2.2: Which Variables are Important?


Think first about the resultant drag force $$F_{D}$$ exerted on the sphere by the fluid (Figure $$\PageIndex{1}$$). To account fully for the value assumed by $$F_{D}$$ for a given sphere in a given fluid, we have to specify the values of certain other variables. (This carefully phrased sentence should not be interpreted as implying that $$F_{D}$$ is necessarily the “dependent variable” in the problem; for a sphere settling under its own weight, it is more natural to think of $$F_{D}$$ as an independent variable and settling velocity as the dependent variable. What is important here is that there is a one-to-one correspondence between the values of $$F_{D}$$ and the values of those other variables, irrespective of their dependence or independence. That said, however, for convenience I will refer to such variables as independent variables.)

• The velocity $$U$$ of the sphere relative to the fluid is important because it affects the shear in the fluid near the surface of the sphere, and therefore by Equation 1.3.7 the shear stress.
• Sphere diameter $$D$$ is important for the same reason.
• Viscosity $$\mu$$ is important because it determines the shear force associated with a given rate of shear.
• Fluid density $$\rho$$ must also be included, because the forces associated with the accelerations in the fluid depend upon $$\rho$$: the response of a body to a force exerted on it depends on the mass of the body; that is the essence of Newton’s second law. If the sphere is in steady motion far from solid walls or a free surface, you can assume that no other variables are important.

So

$F_{D}=f(U, D, \rho, \mu) \label{dragforce}$

where $$f$$ is some function with one or more terms involving the four independent variables (Figure $$\PageIndex{1}$$). (I will often use the same symbol $$f$$ for unrelated functions. In Chapter 4, $$f$$ is also used for a quantity called the friction factor.)

You might reasonably ask why neither sphere density nor acceleration of gravity are on the list. These are relevant only if the sphere settles under its own weight, and then only because they determine the weight of the sphere, to which $$F_{D}$$ is then equal after a steady state of settling is attained. Variables that enter the problem only by their effect on other variables already on the list and not because of some separate effect need not be included in the analysis. And there is no reason to think that either of these has any such significance.

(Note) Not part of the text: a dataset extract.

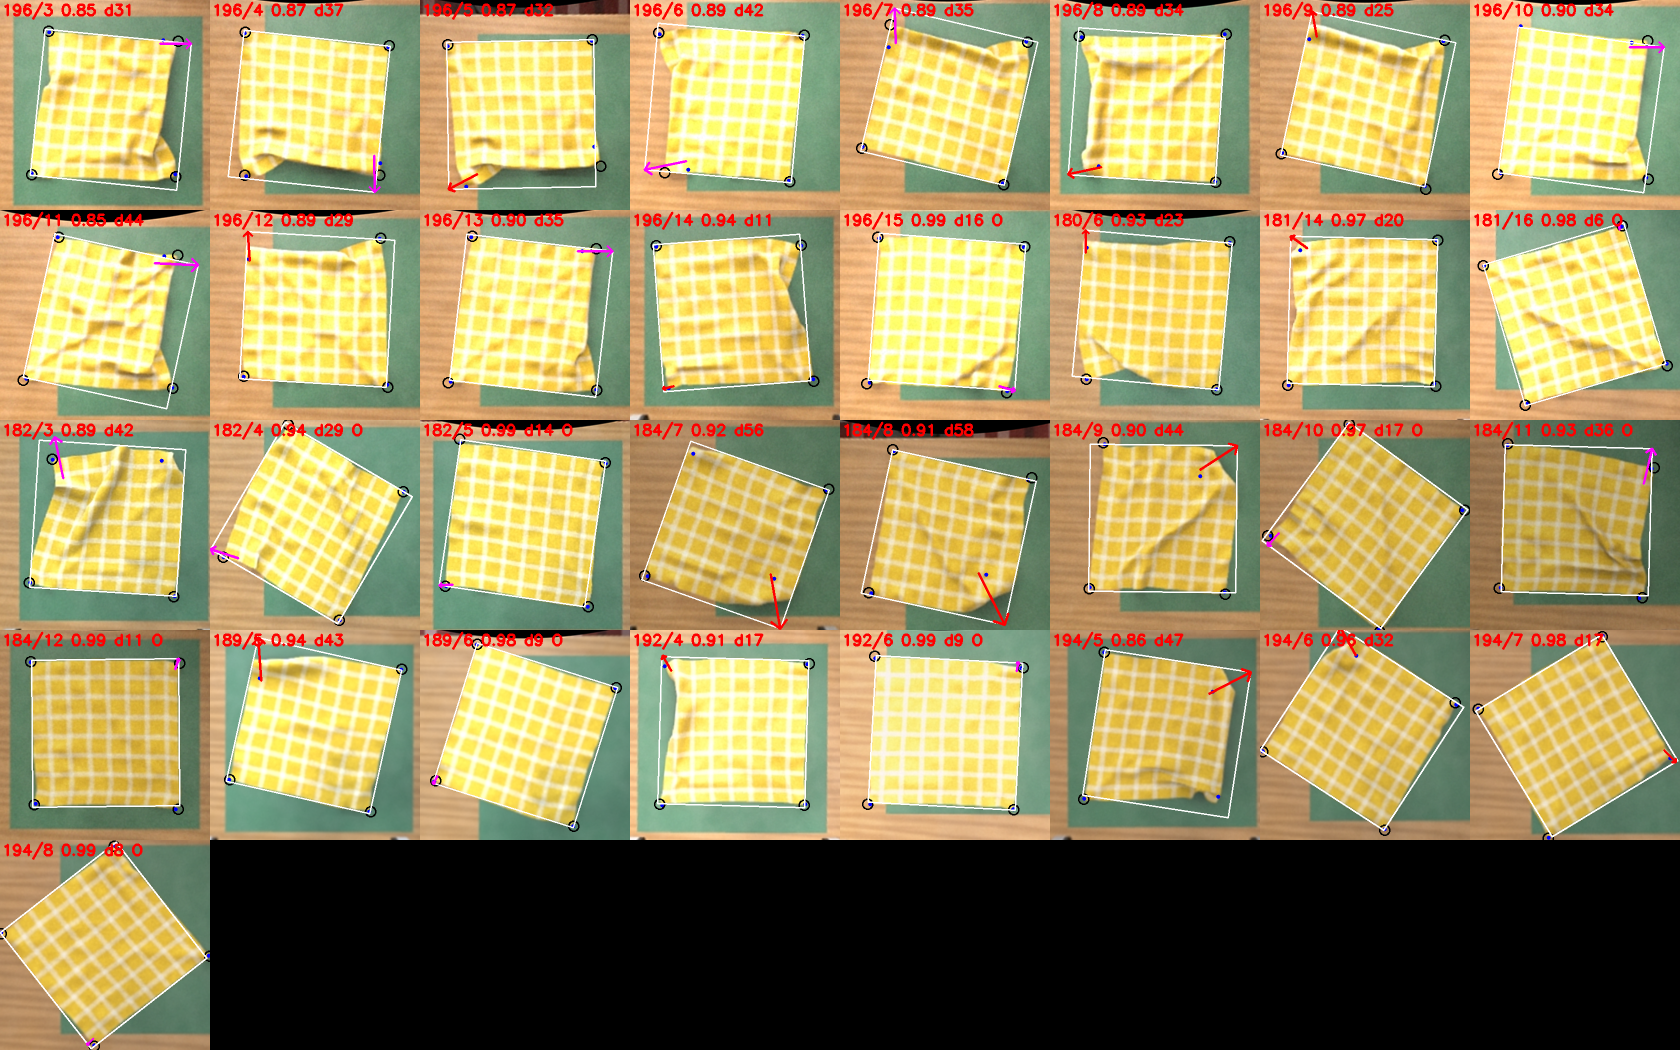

If we are lucky in problems like this, we can use theory to derive an analytical form for the function in Equation \ref{dragforce} that agrees well with observation. If not, we have to attempt a numerical solution or rely solely on experiment. For flow past a sphere there is indeed an analytical solution, described later in this chapter, that agrees beautifully with experimental data, but it holds over only a limited range of the independent variables; over the rest of the range we can obtain the function by experiment, as is commonly the case in problems of flow of real fluids. With flow past the sphere as an example we need to consider how we can best go about organizing both data and thought by resorting to dimensional reasoning.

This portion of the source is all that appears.